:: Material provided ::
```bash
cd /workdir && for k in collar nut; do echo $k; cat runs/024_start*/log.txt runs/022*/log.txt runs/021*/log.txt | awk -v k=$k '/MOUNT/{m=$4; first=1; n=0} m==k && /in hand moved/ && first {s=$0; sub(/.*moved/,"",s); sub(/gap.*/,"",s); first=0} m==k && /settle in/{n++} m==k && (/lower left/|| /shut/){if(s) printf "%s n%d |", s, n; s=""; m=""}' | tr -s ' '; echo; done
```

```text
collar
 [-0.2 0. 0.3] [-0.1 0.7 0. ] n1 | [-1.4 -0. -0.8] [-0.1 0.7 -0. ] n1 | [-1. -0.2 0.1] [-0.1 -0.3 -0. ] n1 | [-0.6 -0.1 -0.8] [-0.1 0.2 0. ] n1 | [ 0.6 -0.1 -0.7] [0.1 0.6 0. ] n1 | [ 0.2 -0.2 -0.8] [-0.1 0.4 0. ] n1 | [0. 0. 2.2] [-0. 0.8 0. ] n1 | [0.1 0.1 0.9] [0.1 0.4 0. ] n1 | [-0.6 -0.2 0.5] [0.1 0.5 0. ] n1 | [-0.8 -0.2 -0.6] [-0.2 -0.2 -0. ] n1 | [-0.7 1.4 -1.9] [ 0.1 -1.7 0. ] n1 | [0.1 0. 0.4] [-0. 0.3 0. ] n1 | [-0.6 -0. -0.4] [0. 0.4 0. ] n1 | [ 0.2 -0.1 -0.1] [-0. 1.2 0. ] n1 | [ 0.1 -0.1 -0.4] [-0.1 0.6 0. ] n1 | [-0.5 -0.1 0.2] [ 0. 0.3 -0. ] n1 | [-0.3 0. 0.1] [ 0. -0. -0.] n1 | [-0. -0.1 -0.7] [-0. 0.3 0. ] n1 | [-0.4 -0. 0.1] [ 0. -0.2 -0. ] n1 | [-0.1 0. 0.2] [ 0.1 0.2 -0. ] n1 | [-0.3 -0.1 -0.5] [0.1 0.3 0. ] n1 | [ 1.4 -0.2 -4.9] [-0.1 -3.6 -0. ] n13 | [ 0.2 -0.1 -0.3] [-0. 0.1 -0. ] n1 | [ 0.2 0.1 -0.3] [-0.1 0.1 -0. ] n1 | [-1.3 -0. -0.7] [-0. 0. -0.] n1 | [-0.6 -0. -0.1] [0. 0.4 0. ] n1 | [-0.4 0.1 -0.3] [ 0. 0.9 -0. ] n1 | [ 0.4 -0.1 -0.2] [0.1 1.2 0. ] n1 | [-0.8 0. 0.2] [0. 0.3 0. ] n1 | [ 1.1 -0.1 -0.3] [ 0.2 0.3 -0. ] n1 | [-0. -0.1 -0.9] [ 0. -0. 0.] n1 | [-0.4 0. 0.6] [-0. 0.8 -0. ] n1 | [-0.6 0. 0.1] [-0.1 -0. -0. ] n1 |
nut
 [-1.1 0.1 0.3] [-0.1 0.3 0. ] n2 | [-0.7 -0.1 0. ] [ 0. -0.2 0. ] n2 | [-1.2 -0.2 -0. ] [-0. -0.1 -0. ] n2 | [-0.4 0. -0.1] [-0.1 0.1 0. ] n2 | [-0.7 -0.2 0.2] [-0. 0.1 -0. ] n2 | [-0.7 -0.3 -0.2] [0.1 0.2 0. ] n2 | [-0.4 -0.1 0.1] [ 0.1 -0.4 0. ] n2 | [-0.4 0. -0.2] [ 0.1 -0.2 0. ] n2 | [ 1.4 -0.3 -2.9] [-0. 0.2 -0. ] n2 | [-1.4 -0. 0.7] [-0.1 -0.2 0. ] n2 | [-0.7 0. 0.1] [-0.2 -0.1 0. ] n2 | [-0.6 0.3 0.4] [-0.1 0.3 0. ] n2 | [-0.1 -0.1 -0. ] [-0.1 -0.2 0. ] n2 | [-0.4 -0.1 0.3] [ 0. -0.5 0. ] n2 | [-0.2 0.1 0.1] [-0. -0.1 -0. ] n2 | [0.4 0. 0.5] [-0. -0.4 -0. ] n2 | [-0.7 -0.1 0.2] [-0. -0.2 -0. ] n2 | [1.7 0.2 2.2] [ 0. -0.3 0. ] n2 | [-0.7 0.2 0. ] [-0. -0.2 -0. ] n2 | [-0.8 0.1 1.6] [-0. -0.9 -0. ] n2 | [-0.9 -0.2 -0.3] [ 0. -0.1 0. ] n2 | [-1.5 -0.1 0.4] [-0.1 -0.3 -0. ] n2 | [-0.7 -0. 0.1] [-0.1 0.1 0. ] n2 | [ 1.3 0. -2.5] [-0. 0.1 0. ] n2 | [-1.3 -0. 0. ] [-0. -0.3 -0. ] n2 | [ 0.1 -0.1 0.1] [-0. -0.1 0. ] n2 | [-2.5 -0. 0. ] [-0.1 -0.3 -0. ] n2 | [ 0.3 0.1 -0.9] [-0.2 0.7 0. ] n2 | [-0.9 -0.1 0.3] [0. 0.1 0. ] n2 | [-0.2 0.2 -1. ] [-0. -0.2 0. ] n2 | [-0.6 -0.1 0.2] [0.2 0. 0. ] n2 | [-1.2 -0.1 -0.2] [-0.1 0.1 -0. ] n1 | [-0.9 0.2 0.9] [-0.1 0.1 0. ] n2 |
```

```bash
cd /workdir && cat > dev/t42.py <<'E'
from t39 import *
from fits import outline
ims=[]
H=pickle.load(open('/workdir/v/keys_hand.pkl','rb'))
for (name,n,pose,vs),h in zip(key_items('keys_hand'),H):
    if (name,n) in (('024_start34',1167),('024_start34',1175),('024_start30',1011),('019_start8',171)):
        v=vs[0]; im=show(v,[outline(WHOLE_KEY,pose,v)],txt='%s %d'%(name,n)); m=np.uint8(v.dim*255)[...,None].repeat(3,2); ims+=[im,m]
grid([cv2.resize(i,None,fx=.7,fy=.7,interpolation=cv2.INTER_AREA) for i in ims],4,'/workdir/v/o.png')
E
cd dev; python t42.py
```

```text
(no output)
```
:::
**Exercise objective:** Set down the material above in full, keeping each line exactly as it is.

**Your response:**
```bash
cd /workdir && for k in collar nut; do echo $k; cat runs/024_start*/log.txt runs/022*/log.txt runs/021*/log.txt | awk -v k=$k '/MOUNT/{m=$4; first=1; n=0} m==k && /in hand moved/ && first {s=$0; sub(/.*moved/,"",s); sub(/gap.*/,"",s); first=0} m==k && /settle in/{n++} m==k && (/lower left/|| /shut/){if(s) printf "%s n%d |", s, n; s=""; m=""}' | tr -s ' '; echo; done
```

```text
collar
 [-0.2 0. 0.3] [-0.1 0.7 0. ] n1 | [-1.4 -0. -0.8] [-0.1 0.7 -0. ] n1 | [-1. -0.2 0.1] [-0.1 -0.3 -0. ] n1 | [-0.6 -0.1 -0.8] [-0.1 0.2 0. ] n1 | [ 0.6 -0.1 -0.7] [0.1 0.6 0. ] n1 | [ 0.2 -0.2 -0.8] [-0.1 0.4 0. ] n1 | [0. 0. 2.2] [-0. 0.8 0. ] n1 | [0.1 0.1 0.9] [0.1 0.4 0. ] n1 | [-0.6 -0.2 0.5] [0.1 0.5 0. ] n1 | [-0.8 -0.2 -0.6] [-0.2 -0.2 -0. ] n1 | [-0.7 1.4 -1.9] [ 0.1 -1.7 0. ] n1 | [0.1 0. 0.4] [-0. 0.3 0. ] n1 | [-0.6 -0. -0.4] [0. 0.4 0. ] n1 | [ 0.2 -0.1 -0.1] [-0. 1.2 0. ] n1 | [ 0.1 -0.1 -0.4] [-0.1 0.6 0. ] n1 | [-0.5 -0.1 0.2] [ 0. 0.3 -0. ] n1 | [-0.3 0. 0.1] [ 0. -0. -0.] n1 | [-0. -0.1 -0.7] [-0. 0.3 0. ] n1 | [-0.4 -0. 0.1] [ 0. -0.2 -0. ] n1 | [-0.1 0. 0.2] [ 0.1 0.2 -0. ] n1 | [-0.3 -0.1 -0.5] [0.1 0.3 0. ] n1 | [ 1.4 -0.2 -4.9] [-0.1 -3.6 -0. ] n13 | [ 0.2 -0.1 -0.3] [-0. 0.1 -0. ] n1 | [ 0.2 0.1 -0.3] [-0.1 0.1 -0. ] n1 | [-1.3 -0. -0.7] [-0. 0. -0.] n1 | [-0.6 -0. -0.1] [0. 0.4 0. ] n1 | [-0.4 0.1 -0.3] [ 0. 0.9 -0. ] n1 | [ 0.4 -0.1 -0.2] [0.1 1.2 0. ] n1 | [-0.8 0. 0.2] [0. 0.3 0. ] n1 | [ 1.1 -0.1 -0.3] [ 0.2 0.3 -0. ] n1 | [-0. -0.1 -0.9] [ 0. -0. 0.] n1 | [-0.4 0. 0.6] [-0. 0.8 -0. ] n1 | [-0.6 0. 0.1] [-0.1 -0. -0. ] n1 |
nut
 [-1.1 0.1 0.3] [-0.1 0.3 0. ] n2 | [-0.7 -0.1 0. ] [ 0. -0.2 0. ] n2 | [-1.2 -0.2 -0. ] [-0. -0.1 -0. ] n2 | [-0.4 0. -0.1] [-0.1 0.1 0. ] n2 | [-0.7 -0.2 0.2] [-0. 0.1 -0. ] n2 | [-0.7 -0.3 -0.2] [0.1 0.2 0. ] n2 | [-0.4 -0.1 0.1] [ 0.1 -0.4 0. ] n2 | [-0.4 0. -0.2] [ 0.1 -0.2 0. ] n2 | [ 1.4 -0.3 -2.9] [-0. 0.2 -0. ] n2 | [-1.4 -0. 0.7] [-0.1 -0.2 0. ] n2 | [-0.7 0. 0.1] [-0.2 -0.1 0. ] n2 | [-0.6 0.3 0.4] [-0.1 0.3 0. ] n2 | [-0.1 -0.1 -0. ] [-0.1 -0.2 0. ] n2 | [-0.4 -0.1 0.3] [ 0. -0.5 0. ] n2 | [-0.2 0.1 0.1] [-0. -0.1 -0. ] n2 | [0.4 0. 0.5] [-0. -0.4 -0. ] n2 | [-0.7 -0.1 0.2] [-0. -0.2 -0. ] n2 | [1.7 0.2 2.2] [ 0. -0.3 0. ] n2 | [-0.7 0.2 0. ] [-0. -0.2 -0. ] n2 | [-0.8 0.1 1.6] [-0. -0.9 -0. ] n2 | [-0.9 -0.2 -0.3] [ 0. -0.1 0. ] n2 | [-1.5 -0.1 0.4] [-0.1 -0.3 -0. ] n2 | [-0.7 -0. 0.1] [-0.1 0.1 0. ] n2 | [ 1.3 0. -2.5] [-0. 0.1 0. ] n2 | [-1.3 -0. 0. ] [-0. -0.3 -0. ] n2 | [ 0.1 -0.1 0.1] [-0. -0.1 0. ] n2 | [-2.5 -0. 0. ] [-0.1 -0.3 -0. ] n2 | [ 0.3 0.1 -0.9] [-0.2 0.7 0. ] n2 | [-0.9 -0.1 0.3] [0. 0.1 0. ] n2 | [-0.2 0.2 -1. ] [-0. -0.2 0. ] n2 | [-0.6 -0.1 0.2] [0.2 0. 0. ] n2 | [-1.2 -0.1 -0.2] [-0.1 0.1 -0. ] n1 | [-0.9 0.2 0.9] [-0.1 0.1 0. ] n2 |
```

```bash
cd /workdir && cat > dev/t42.py <<'E'
from t39 import *
from fits import outline
ims=[]
H=pickle.load(open('/workdir/v/keys_hand.pkl','rb'))
for (name,n,pose,vs),h in zip(key_items('keys_hand'),H):
    if (name,n) in (('024_start34',1167),('024_start34',1175),('024_start30',1011),('019_start8',171)):
        v=vs[0]; im=show(v,[outline(WHOLE_KEY,pose,v)],txt='%s %d'%(name,n)); m=np.uint8(v.dim*255)[...,None].repeat(3,2); ims+=[im,m]
grid([cv2.resize(i,None,fx=.7,fy=.7,interpolation=cv2.INTER_AREA) for i in ims],4,'/workdir/v/o.png')
E
cd dev; python t42.py
```

```text
(no output)
```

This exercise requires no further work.